This produces biased results, but can be used even if
the original optimization_inputs aren't available
--gridn GRIDN GRIDN Used if --sampled. How densely we should sample the
imager. By default we use a 30x20 grid
--distance DISTANCE Used (and required) if --sampled and not --intrinsics-
only. A sampled solve fits the intrinsics and
extrinsics to match up reprojections of a grid of
observed pixels. The points being projected are set a
particular distance (set by this argument) from the
camera. Set this to the distance that is expected to
be most confident for the given cameramodel. Points at
infinity aren't explicitly supported: specify a high
distance instead
--intrinsics-only Used if --sampled. By default I optimize the
intrinsics and extrinsics to find the closest
reprojection. If for whatever reason we know that the
camera coordinate system was already right, or we need
to keep the original extrinsics, pass --intrinsics-
only. The resulting extrinsics will be the same, but
the fit will not be as good. In many cases, optimizing
extrinsics is required to get a usable fit, so
--intrinsics-only may not be an option if accurate
results are required.
--where WHERE WHERE Used if --sampled. I use a subset of the imager to
compute the fit. The active region is a circle
centered on this point. If omitted, we will focus on
the center of the imager
--radius RADIUS Used if --sampled.
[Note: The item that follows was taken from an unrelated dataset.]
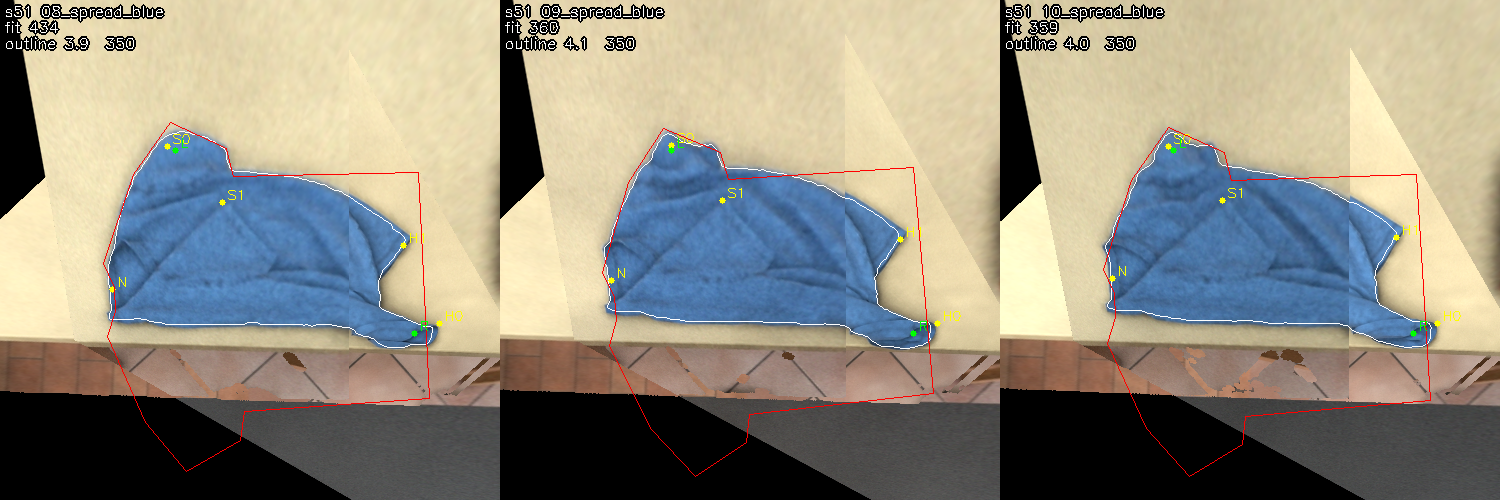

I use a subset of the imager to
compute the fit. The active region is a circle with a
radius given by this parameter. If radius == 0, I'll
use the whole imager for the fit. If radius < 0, this
parameter specifies the width of the region at the
corners that I should ignore: I will use sqrt(width^2
+ height^2)/2. - abs(radius). This is valid ONLY if
we're focusing at the center of the imager. By default
I ignore a large-ish chunk area at the corners.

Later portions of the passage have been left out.